En 2011/2012 je travaillais alors pour Sotheby’s à Londres et j’habitais le quartier de Brick Lane où tout n’est que Art Urbain, des murs au mobilier urbain, impossible de passer à coté de ces créations éphémères. À force d’arpenter mon quartier, j’ai commencé à m’y intéresser, à me documenter et surtout à me passionner pour celui-ci.

Qu’as-tu appris de ton passage dans les diverses maisons de vente ?

J’ai surtout formé mon œil. On y voit tellement de choses, du magnifique au banal. Le mode de fonctionnement de ces institutions est aussi très formateur pour acquérir une certaine rigueur et une approche pragmatique du marché.

Comment expliques-tu l’explosion des ventes d’art urbain ?

Je reste dubitatif, entre explosion et implosion.  Malheureusement toutes ces ventes de sont pas de qualité ce qui a tendance à desservir ce mouvement, qui est pour moi le plus important de ce début de siècle.

L’anonymat et le côté anti-système sont-ils compatibles avec la spéculation?

Pour moi, anonymat/anti-système et spéculation sont des choses biens différentes. Il est certain que comme tout marché, l’art urbain subit les affres de spéculateurs peu intéressés par la qualité artistique de leurs acquisitions. Néanmoins, ils ne représentent qu’une minorité, nous avons plus à faire à des passionnés.

 

Quel rapport entretiens-tu avec les artistes que tu représentes ?

A vrai dire le rapport commercial établit à la base glisse rapidement vers l’amitié. Je suis heureux de pouvoir échanger avec chacun d’entre eux que ce soit à propos de leurs nouvelles créations ou bien de leurs autres projets d’expositions.
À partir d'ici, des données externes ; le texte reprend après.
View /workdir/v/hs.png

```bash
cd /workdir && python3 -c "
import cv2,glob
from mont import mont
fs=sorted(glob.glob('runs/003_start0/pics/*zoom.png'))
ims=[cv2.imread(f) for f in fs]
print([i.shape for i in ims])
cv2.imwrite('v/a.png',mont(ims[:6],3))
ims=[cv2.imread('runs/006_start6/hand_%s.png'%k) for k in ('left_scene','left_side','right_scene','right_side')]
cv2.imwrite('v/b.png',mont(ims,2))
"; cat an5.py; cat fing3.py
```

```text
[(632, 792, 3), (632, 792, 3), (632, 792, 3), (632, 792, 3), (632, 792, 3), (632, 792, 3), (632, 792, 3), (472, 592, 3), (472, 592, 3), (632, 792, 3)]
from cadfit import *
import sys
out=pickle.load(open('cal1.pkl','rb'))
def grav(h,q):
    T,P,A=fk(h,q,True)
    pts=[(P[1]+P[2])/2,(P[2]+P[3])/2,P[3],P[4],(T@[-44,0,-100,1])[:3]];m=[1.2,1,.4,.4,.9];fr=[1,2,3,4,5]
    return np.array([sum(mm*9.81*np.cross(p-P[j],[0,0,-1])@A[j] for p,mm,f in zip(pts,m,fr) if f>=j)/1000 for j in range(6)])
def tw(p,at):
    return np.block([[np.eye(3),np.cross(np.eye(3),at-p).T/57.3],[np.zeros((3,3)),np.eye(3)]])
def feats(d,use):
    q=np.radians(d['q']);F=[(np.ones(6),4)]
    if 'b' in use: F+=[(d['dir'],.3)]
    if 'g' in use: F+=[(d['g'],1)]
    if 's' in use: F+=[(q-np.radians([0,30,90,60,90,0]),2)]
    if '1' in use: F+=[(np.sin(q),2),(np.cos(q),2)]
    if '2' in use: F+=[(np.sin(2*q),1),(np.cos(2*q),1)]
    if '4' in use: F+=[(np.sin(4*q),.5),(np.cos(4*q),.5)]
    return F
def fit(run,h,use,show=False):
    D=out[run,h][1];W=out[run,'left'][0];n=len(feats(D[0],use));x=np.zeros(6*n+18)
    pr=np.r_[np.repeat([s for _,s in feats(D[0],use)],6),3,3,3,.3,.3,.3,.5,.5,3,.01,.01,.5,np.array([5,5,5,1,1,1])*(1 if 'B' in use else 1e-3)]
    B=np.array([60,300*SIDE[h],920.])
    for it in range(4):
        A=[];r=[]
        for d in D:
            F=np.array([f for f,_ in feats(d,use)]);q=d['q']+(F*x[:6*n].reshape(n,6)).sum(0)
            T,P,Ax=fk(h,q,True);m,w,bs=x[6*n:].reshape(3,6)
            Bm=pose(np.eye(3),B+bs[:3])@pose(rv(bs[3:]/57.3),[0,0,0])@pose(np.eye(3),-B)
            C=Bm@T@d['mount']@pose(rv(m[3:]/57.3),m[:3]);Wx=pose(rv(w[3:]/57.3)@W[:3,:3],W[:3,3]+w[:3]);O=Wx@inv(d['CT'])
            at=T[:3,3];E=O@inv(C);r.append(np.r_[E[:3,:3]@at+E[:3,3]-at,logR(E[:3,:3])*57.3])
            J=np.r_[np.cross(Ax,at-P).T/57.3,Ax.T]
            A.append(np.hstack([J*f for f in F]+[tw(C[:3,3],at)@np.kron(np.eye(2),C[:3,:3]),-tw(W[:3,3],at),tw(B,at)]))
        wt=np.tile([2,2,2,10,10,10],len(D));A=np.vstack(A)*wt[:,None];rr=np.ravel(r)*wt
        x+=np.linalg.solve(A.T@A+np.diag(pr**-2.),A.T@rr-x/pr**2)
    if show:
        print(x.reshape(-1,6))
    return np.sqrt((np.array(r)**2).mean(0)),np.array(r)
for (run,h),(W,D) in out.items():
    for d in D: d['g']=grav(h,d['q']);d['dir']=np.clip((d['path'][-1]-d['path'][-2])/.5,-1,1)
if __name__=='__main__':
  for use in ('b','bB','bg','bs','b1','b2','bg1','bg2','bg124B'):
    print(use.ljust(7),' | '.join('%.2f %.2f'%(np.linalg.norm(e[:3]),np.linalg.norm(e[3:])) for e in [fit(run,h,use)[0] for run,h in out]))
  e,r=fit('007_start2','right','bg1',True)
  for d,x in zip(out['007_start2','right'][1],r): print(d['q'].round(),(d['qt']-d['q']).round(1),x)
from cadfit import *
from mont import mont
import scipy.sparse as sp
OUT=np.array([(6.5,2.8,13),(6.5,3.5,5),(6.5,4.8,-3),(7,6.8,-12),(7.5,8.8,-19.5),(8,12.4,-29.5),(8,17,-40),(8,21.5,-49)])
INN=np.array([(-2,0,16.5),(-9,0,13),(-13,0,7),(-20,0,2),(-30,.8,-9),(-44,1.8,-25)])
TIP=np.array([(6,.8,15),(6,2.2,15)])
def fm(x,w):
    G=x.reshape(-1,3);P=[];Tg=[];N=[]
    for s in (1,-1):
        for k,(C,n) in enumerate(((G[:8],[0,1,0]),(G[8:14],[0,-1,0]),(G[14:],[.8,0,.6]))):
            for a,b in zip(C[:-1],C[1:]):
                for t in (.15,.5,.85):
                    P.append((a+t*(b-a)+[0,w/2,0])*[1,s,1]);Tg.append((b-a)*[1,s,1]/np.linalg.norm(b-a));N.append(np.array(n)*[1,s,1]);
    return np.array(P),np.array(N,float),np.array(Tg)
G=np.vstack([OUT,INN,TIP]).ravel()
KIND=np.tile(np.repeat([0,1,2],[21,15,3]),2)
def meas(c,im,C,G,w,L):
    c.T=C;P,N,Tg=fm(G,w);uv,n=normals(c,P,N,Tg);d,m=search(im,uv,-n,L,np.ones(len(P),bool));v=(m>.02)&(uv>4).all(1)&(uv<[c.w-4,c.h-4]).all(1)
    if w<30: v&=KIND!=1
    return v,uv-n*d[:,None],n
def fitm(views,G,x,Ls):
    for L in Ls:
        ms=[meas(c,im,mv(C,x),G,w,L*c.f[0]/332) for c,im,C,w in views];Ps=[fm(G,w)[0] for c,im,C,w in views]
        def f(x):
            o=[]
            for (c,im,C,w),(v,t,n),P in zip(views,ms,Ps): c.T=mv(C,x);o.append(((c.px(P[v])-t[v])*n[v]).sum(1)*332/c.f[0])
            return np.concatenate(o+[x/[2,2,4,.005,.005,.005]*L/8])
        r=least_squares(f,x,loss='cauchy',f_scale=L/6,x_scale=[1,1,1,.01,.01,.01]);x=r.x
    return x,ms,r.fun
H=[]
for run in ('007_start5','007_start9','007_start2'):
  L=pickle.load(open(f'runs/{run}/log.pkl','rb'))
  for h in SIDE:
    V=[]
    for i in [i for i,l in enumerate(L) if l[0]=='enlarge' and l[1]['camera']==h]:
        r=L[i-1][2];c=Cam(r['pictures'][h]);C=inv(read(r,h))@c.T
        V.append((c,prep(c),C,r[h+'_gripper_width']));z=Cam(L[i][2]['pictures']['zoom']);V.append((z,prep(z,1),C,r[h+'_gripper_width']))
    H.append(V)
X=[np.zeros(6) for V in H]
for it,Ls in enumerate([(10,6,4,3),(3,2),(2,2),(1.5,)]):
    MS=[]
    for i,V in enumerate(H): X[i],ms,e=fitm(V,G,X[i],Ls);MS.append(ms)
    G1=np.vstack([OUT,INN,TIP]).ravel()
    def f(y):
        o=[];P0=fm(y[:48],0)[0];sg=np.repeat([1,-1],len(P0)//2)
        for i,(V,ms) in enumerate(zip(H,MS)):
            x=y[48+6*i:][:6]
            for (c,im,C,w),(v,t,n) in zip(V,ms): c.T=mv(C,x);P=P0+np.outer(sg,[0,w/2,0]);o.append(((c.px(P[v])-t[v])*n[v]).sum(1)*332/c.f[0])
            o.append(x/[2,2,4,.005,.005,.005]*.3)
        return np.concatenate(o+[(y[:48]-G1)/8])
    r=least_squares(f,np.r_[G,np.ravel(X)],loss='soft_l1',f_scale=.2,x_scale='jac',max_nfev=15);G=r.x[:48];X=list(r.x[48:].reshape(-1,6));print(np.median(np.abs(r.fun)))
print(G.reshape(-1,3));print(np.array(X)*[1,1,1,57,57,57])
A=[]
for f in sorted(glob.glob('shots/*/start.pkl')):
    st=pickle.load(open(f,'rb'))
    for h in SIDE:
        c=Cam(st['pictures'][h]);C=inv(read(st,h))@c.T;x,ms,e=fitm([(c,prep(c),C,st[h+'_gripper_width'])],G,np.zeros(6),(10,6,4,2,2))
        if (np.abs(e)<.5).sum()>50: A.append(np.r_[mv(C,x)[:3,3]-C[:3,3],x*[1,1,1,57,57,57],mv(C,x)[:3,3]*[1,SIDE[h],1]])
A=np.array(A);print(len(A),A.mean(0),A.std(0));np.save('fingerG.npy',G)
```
Quel est l’artiste qui t’a le plus surpris?

Sans hésitations, TOXIC, ami de JM Basquiat, pionnier du graffiti,  qui m’a accueilli dans son atelier sur les hauteurs de Florence. Sous ses airs d’artiste légendaire de la scène new-yorkaise  se cache aussi un cuisinier hors-pair.

Comment choisis-tu ceux avec qui tu travailles ?

Pour ça nous sommes deux.  Avec mon associé Nicolas Maillefer , collectionneur passionné à l’oeil aiguisé (nb: également opticien reconnu à Marseille), nous sommes en perpétuelle recherche de nouveaux talents et nous ne nous fixons aucune limite géographique. Preuve à l’appui, les 10 nationalités différentes présentées à notre inauguration.

Pourquoi avoir choisi ce lieu à Marseille ?

Lors de la création de la Galerie ArtCan en 2016, l’idée était déjà de s’installer à Marseille mais nous n’avions pas trouvé d’espace qui nous plaisait.  Cette nouvelle installation sonne un peu comme un retour aux sources pour moi qui suis originaire de Toulon.

Plus de  40 ans après les débuts du graffiti peut-on maintenant commencer à dégager des courants et des styles majeurs dans l’histoire de l’art urbain ?

Je ne sais pas si on peut parler de courants ou de styles majeurs, du Wild Style des débuts aux éditions de Toys d’aujourd’hui, le mouvement de l’art urbain englobe une telle multitudes de techniques, de styles et de supports qu’il me semble inclassifiable.